Torrijos Krag, Margarita

 

Margarita Torrijos is an artist who works with collaborative research in close relation to territories and the people living in them. She is engaged in a critical discourse around social infrastructures in activist strategies, natural resources and rights to land.Here, she facilitates spaces for critical and collective learning, focusing on the creation of counternarratives, that can bring forth reflection and action through artistic processes.

Currently a PhD in artistic research fellow at Trondheim Academy of Fine Art, Margarita is engaging specifically into methods of collective filmmaking, telecommunication, critical pedagogy and activism around climate justice – especially on the theme of “green” energy transition in Norway and Chile.

Margarita Torrijos is a Chilean-Danish artist, MFA from the Royal Danish Academy of Fine Arts (2015). She has co-written the book “The City in the Sandbox- The Development of the City as Social Praxis” together with Kristian Byskov and has developed various collective artistic projects with neighbor communities and grassroots organizations in Chile, UK and Denmark, working with building infrastructures, narrative making and documentary practices.

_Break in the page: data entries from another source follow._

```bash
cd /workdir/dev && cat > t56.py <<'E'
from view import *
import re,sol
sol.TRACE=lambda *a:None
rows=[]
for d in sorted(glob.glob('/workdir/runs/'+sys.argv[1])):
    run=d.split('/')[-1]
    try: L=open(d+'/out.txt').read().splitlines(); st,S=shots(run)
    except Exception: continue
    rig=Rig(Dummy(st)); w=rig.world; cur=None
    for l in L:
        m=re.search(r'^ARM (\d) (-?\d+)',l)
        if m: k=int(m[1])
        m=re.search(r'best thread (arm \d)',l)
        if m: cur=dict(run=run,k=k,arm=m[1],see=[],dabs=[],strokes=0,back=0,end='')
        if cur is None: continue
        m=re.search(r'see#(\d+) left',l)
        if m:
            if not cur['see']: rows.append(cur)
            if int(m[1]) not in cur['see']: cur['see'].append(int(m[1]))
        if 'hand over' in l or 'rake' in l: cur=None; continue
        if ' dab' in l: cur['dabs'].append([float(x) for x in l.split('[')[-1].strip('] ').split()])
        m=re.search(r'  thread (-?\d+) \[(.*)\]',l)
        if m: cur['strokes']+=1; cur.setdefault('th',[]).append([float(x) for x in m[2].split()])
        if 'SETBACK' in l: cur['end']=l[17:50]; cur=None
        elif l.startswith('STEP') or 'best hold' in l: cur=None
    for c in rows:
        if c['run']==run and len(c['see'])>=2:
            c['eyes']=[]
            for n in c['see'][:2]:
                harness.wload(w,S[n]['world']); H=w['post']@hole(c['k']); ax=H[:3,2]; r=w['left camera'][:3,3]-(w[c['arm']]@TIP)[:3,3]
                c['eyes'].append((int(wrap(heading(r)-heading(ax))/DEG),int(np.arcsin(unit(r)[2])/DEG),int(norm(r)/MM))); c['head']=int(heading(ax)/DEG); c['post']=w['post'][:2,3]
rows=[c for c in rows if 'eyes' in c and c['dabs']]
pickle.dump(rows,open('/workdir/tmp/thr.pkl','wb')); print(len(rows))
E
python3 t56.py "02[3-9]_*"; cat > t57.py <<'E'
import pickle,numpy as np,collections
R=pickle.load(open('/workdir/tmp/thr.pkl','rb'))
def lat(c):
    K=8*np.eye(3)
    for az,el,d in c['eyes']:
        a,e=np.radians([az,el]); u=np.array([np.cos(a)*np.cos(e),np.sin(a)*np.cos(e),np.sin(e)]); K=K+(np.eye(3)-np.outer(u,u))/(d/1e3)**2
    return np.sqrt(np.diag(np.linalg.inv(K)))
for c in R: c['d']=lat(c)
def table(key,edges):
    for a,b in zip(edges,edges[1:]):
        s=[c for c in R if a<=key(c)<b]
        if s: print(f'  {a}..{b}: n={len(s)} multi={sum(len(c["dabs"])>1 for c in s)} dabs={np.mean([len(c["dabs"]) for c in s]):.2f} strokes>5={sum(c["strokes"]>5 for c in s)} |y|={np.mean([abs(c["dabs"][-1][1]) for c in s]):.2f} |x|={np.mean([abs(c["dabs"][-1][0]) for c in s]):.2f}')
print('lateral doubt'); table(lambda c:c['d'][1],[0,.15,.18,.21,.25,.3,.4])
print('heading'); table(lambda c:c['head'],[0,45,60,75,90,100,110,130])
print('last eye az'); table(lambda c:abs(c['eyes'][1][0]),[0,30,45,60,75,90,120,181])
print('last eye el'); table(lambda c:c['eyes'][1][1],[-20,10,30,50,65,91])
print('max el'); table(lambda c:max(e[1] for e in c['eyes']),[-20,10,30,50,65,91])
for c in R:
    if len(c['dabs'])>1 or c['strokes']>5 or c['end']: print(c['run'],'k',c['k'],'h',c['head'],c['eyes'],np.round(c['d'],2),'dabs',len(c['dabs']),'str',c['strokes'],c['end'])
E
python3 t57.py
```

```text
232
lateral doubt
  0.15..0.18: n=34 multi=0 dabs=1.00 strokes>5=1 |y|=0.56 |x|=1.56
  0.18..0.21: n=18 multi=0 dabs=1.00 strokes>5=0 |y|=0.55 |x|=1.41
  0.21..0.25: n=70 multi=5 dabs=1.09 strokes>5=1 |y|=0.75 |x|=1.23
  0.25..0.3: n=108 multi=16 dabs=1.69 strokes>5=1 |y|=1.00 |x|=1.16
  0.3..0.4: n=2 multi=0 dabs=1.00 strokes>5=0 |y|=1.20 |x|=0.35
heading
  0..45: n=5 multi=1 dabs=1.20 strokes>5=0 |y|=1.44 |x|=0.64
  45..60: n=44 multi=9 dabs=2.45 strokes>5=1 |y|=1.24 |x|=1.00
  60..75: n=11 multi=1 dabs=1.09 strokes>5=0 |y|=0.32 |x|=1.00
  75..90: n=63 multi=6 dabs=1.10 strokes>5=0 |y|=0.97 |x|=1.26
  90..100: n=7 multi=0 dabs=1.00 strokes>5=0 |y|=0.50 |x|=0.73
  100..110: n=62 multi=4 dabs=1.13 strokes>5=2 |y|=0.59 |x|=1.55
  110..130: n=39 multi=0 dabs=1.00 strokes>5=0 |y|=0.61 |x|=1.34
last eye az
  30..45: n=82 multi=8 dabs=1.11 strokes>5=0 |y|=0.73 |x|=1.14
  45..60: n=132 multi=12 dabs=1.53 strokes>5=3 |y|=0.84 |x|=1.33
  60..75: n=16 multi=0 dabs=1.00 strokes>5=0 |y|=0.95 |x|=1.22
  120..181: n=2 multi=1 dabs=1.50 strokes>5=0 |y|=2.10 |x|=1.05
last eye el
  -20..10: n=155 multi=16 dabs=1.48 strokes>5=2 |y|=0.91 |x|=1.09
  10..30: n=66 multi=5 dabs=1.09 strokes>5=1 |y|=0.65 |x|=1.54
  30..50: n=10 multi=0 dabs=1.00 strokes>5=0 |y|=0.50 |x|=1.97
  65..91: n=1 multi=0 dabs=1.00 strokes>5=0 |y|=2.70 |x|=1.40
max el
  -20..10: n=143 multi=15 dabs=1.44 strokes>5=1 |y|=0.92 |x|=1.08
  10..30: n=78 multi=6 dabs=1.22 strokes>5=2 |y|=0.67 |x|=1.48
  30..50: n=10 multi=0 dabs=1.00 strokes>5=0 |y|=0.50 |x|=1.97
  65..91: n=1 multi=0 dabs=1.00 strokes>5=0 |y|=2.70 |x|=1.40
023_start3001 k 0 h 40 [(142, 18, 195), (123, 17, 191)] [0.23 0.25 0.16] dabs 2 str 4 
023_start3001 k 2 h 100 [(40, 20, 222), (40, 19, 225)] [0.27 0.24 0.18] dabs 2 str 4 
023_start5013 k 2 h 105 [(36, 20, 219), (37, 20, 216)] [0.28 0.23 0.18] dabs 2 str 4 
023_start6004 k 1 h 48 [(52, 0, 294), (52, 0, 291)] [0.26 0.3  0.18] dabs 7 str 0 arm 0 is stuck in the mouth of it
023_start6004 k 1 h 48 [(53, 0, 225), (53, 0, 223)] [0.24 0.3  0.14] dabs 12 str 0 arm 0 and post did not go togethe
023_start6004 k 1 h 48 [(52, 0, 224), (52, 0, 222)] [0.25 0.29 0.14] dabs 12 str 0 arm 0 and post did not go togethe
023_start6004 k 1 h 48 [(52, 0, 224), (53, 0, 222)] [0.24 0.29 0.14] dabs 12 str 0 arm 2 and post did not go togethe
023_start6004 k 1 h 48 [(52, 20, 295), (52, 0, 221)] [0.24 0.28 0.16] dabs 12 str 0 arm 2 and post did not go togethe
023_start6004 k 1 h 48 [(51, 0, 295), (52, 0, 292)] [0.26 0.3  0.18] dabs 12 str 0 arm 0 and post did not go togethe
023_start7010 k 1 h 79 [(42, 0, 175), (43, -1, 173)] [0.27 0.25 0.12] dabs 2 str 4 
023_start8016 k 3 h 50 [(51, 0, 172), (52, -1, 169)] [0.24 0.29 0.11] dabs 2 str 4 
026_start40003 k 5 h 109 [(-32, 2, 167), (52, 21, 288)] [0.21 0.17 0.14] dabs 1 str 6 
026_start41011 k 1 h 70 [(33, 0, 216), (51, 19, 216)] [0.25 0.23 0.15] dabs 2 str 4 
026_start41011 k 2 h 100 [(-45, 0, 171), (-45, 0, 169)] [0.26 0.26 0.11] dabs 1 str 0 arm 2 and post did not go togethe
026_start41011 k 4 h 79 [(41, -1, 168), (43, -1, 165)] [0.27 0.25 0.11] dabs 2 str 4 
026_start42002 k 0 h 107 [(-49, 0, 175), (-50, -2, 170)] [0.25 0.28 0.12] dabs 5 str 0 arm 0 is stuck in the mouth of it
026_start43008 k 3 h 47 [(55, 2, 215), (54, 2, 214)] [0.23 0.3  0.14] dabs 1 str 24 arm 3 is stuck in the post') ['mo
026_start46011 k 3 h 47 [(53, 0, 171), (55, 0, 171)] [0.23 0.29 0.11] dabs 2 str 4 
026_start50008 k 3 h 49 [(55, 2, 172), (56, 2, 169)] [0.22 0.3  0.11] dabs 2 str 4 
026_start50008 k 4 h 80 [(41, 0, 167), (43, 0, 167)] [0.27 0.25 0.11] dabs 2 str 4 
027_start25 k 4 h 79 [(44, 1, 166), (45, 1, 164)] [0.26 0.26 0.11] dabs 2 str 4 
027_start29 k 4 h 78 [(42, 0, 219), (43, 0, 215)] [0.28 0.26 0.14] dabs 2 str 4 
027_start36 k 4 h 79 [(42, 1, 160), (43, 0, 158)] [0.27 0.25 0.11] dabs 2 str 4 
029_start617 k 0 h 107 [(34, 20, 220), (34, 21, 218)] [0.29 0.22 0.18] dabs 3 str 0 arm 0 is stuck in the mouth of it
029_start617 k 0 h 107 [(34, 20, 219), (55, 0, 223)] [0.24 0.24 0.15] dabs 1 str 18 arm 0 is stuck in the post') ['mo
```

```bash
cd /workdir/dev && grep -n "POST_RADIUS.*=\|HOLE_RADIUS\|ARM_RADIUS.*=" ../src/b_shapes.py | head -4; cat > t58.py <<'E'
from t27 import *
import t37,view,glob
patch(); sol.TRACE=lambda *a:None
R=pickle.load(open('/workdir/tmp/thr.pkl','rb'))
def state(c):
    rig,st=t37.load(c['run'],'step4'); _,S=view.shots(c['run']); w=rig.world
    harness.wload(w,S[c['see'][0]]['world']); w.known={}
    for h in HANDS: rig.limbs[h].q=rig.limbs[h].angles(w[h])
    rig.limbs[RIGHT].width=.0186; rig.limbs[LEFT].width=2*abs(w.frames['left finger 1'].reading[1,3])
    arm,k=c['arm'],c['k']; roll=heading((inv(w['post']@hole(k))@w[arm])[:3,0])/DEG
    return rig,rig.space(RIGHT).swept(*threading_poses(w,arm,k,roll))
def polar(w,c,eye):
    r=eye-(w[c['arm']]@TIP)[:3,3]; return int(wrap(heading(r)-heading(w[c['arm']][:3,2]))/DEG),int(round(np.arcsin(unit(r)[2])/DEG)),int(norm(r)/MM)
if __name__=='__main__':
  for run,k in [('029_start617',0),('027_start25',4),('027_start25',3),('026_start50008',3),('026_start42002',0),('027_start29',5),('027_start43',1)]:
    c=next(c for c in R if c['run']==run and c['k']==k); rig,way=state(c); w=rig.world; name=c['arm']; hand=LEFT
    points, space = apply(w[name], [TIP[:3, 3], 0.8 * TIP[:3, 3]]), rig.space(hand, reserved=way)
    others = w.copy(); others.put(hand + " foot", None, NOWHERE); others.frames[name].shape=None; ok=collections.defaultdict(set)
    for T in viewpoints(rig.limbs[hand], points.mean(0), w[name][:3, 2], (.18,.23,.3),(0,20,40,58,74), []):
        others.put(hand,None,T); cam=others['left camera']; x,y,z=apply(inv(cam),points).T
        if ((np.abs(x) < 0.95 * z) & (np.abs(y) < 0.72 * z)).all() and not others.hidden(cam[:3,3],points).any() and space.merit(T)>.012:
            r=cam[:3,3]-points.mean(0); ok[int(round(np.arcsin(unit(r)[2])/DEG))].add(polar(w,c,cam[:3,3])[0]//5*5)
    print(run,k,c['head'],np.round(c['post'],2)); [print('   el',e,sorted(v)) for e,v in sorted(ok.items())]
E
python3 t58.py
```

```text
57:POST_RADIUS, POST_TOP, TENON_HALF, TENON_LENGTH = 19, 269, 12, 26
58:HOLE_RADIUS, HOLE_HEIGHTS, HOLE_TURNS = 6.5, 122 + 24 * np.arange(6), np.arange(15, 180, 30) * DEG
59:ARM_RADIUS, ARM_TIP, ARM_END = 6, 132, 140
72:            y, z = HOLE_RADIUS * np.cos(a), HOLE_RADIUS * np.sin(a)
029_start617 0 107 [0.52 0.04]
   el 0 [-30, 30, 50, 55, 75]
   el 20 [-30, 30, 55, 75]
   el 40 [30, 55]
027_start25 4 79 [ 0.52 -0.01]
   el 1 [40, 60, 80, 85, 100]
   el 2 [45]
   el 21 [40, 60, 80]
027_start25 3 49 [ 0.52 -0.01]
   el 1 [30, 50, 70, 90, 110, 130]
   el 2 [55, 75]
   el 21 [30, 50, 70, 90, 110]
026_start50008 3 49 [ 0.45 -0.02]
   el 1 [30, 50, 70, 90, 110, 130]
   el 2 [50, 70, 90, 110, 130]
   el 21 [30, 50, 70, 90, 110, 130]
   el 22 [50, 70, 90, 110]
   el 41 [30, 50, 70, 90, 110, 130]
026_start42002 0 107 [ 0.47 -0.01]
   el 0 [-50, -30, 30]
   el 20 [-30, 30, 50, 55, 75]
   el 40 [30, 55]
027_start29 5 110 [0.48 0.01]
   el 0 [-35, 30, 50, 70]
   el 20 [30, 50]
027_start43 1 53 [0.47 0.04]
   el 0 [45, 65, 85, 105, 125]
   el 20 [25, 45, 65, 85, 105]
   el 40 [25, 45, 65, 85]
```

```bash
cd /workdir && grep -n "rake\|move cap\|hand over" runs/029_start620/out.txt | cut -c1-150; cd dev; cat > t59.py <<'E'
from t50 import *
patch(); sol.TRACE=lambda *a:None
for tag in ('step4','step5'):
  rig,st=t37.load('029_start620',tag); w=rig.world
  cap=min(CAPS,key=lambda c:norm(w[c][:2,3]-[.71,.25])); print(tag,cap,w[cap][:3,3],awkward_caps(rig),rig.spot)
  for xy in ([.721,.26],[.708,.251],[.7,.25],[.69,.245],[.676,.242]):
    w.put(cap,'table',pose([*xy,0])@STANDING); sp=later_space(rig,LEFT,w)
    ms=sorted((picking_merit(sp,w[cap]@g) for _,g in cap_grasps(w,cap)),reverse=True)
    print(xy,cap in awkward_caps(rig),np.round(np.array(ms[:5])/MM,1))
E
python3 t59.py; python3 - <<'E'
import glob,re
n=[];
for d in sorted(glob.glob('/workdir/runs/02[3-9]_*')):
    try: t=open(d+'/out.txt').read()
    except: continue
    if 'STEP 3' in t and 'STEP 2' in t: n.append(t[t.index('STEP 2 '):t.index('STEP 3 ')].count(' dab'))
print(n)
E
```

Plural Cinema – Collective imaginaries in contexts of political struggles around land

Plural Cinema is an artistic research on modes of entangling and bringing closer the relations between ecological struggles and critical pedagogythrough tools of collective film making in contexts of dispossession of land and natural resources. I am studying and developing principles and tools for filmmaking from below, based on critical pedagogical approaches of learningwith non-professionals and sub-alternated communities. My emphasis is on creating spaces of learning where different knowledges convene with non-conventional modes of film production driven by popular culture, artisanal methods and inventive, improvised approaches. A research on counternarrative modes of representation that can lead to fiction-futurities narrative-making of emancipatory potentials on local ecological and political struggles.

 

This project is linked to the context of the Chilean boom of “renewable” energy infrastructure investments, increased over the last years. Chile’s richness of natural resources as well as its neoliberal law system, welcomes transnational companies to engage in the extraction and building of infrastructures, that with almost no exception, is generating irreversible damages to ecosystems and communities. Linking cases in Norway and Chile, this project also intends to establish networks of telecommunication and solidarity between groups that work with audiovisual narratives and critique around these issues in distant contexts with shared experiences in peripheral Norway and Chile.